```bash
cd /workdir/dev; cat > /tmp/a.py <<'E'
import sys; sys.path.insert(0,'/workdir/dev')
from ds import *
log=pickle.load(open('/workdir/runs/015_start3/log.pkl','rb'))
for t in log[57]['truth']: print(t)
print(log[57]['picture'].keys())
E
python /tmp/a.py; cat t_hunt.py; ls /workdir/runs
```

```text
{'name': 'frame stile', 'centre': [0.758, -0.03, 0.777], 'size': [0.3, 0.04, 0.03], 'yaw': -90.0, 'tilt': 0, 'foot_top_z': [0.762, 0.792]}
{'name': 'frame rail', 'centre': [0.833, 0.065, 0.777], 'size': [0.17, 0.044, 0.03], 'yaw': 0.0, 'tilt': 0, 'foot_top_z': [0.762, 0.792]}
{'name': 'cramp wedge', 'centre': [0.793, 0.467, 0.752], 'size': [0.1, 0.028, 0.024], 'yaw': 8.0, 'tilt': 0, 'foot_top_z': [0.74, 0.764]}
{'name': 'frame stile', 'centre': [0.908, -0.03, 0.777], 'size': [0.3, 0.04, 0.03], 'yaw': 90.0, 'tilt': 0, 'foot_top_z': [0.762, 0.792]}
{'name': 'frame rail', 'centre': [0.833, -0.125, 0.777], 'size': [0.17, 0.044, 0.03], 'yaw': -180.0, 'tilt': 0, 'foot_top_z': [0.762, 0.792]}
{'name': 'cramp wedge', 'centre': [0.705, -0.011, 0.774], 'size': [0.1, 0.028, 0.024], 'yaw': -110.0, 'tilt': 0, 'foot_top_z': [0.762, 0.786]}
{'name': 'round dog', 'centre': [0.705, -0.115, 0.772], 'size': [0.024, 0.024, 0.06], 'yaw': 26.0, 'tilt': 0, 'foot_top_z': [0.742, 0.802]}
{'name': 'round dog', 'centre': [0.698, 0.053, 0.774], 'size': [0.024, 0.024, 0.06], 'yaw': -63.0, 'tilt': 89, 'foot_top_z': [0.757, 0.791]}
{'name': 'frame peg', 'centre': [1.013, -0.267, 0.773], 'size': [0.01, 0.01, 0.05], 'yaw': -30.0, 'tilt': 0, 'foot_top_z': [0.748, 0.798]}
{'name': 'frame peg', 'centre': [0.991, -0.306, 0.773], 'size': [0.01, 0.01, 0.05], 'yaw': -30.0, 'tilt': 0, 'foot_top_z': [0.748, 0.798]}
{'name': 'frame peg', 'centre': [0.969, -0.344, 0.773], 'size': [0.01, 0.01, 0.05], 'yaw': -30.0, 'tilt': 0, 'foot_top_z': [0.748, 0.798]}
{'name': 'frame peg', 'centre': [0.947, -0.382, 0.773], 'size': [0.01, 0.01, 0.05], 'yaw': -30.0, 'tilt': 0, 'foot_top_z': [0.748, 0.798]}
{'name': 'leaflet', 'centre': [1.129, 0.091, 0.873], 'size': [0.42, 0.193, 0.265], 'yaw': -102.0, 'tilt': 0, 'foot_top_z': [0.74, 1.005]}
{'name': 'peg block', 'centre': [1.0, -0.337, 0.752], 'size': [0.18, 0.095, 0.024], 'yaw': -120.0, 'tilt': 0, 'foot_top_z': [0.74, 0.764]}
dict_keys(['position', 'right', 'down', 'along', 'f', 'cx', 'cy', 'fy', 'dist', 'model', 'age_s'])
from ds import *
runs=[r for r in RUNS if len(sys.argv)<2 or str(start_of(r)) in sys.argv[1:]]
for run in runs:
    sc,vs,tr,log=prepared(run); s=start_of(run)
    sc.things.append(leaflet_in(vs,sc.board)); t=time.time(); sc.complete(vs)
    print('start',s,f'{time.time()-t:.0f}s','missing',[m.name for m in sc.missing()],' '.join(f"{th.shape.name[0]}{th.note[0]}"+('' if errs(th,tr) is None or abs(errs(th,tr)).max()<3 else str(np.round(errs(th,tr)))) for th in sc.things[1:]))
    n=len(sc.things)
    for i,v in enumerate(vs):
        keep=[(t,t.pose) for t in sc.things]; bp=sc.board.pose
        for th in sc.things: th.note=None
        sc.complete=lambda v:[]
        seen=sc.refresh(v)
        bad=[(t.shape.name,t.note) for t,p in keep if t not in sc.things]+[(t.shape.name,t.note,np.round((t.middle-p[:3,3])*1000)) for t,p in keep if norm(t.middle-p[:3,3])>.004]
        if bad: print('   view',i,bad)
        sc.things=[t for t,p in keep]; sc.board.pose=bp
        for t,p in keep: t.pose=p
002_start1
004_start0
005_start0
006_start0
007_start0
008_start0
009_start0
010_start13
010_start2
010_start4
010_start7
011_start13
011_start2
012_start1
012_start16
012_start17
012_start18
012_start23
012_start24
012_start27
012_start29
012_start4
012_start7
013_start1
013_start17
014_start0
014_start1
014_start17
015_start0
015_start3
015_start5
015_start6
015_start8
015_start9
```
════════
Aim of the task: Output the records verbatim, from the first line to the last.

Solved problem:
```bash
cd /workdir/dev; cat > /tmp/a.py <<'E'
import sys; sys.path.insert(0,'/workdir/dev')
from ds import *
log=pickle.load(open('/workdir/runs/015_start3/log.pkl','rb'))
for t in log[57]['truth']: print(t)
print(log[57]['picture'].keys())
E
python /tmp/a.py; cat t_hunt.py; ls /workdir/runs
```

```text
{'name': 'frame stile', 'centre': [0.758, -0.03, 0.777], 'size': [0.3, 0.04, 0.03], 'yaw': -90.0, 'tilt': 0, 'foot_top_z': [0.762, 0.792]}
{'name': 'frame rail', 'centre': [0.833, 0.065, 0.777], 'size': [0.17, 0.044, 0.03], 'yaw': 0.0, 'tilt': 0, 'foot_top_z': [0.762, 0.792]}
{'name': 'cramp wedge', 'centre': [0.793, 0.467, 0.752], 'size': [0.1, 0.028, 0.024], 'yaw': 8.0, 'tilt': 0, 'foot_top_z': [0.74, 0.764]}
{'name': 'frame stile', 'centre': [0.908, -0.03, 0.777], 'size': [0.3, 0.04, 0.03], 'yaw': 90.0, 'tilt': 0, 'foot_top_z': [0.762, 0.792]}
{'name': 'frame rail', 'centre': [0.833, -0.125, 0.777], 'size': [0.17, 0.044, 0.03], 'yaw': -180.0, 'tilt': 0, 'foot_top_z': [0.762, 0.792]}
{'name': 'cramp wedge', 'centre': [0.705, -0.011, 0.774], 'size': [0.1, 0.028, 0.024], 'yaw': -110.0, 'tilt': 0, 'foot_top_z': [0.762, 0.786]}
{'name': 'round dog', 'centre': [0.705, -0.115, 0.772], 'size': [0.024, 0.024, 0.06], 'yaw': 26.0, 'tilt': 0, 'foot_top_z': [0.742, 0.802]}
{'name': 'round dog', 'centre': [0.698, 0.053, 0.774], 'size': [0.024, 0.024, 0.06], 'yaw': -63.0, 'tilt': 89, 'foot_top_z': [0.757, 0.791]}
{'name': 'frame peg', 'centre': [1.013, -0.267, 0.773], 'size': [0.01, 0.01, 0.05], 'yaw': -30.0, 'tilt': 0, 'foot_top_z': [0.748, 0.798]}
{'name': 'frame peg', 'centre': [0.991, -0.306, 0.773], 'size': [0.01, 0.01, 0.05], 'yaw': -30.0, 'tilt': 0, 'foot_top_z': [0.748, 0.798]}
{'name': 'frame peg', 'centre': [0.969, -0.344, 0.773], 'size': [0.01, 0.01, 0.05], 'yaw': -30.0, 'tilt': 0, 'foot_top_z': [0.748, 0.798]}
{'name': 'frame peg', 'centre': [0.947, -0.382, 0.773], 'size': [0.01, 0.01, 0.05], 'yaw': -30.0, 'tilt': 0, 'foot_top_z': [0.748, 0.798]}
{'name': 'leaflet', 'centre': [1.129, 0.091, 0.873], 'size': [0.42, 0.193, 0.265], 'yaw': -102.0, 'tilt': 0, 'foot_top_z': [0.74, 1.005]}
{'name': 'peg block', 'centre': [1.0, -0.337, 0.752], 'size': [0.18, 0.095, 0.024], 'yaw': -120.0, 'tilt': 0, 'foot_top_z': [0.74, 0.764]}
dict_keys(['position', 'right', 'down', 'along', 'f', 'cx', 'cy', 'fy', 'dist', 'model', 'age_s'])
from ds import *
runs=[r for r in RUNS if len(sys.argv)<2 or str(start_of(r)) in sys.argv[1:]]
for run in runs:
    sc,vs,tr,log=prepared(run); s=start_of(run)
    sc.things.append(leaflet_in(vs,sc.board)); t=time.time(); sc.complete(vs)
    print('start',s,f'{time.time()-t:.0f}s','missing',[m.name for m in sc.missing()],' '.join(f"{th.shape.name[0]}{th.note[0]}"+('' if errs(th,tr) is None or abs(errs(th,tr)).max()<3 else str(np.round(errs(th,tr)))) for th in sc.things[1:]))
    n=len(sc.things)
    for i,v in enumerate(vs):
        keep=[(t,t.pose) for t in sc.things]; bp=sc.board.pose
        for th in sc.things: th.note=None
        sc.complete=lambda v:[]
        seen=sc.refresh(v)
        bad=[(t.shape.name,t.note) for t,p in keep if t not in sc.things]+[(t.shape.name,t.note,np.round((t.middle-p[:3,3])*1000)) for t,p in keep if norm(t.middle-p[:3,3])>.004]
        if bad: print('   view',i,bad)
        sc.things=[t for t,p in keep]; sc.board.pose=bp
        for t,p in keep: t.pose=p
002_start1
004_start0
005_start0
006_start0
007_start0
008_start0
009_start0
010_start13
010_start2
010_start4
010_start7
011_start13
011_start2
012_start1
012_start16
012_start17
012_start18
012_start23
012_start24
012_start27
012_start29
012_start4
012_start7
013_start1
013_start17
014_start0
014_start1
014_start17
015_start0
015_start3
015_start5
015_start6
015_start8
015_start9
```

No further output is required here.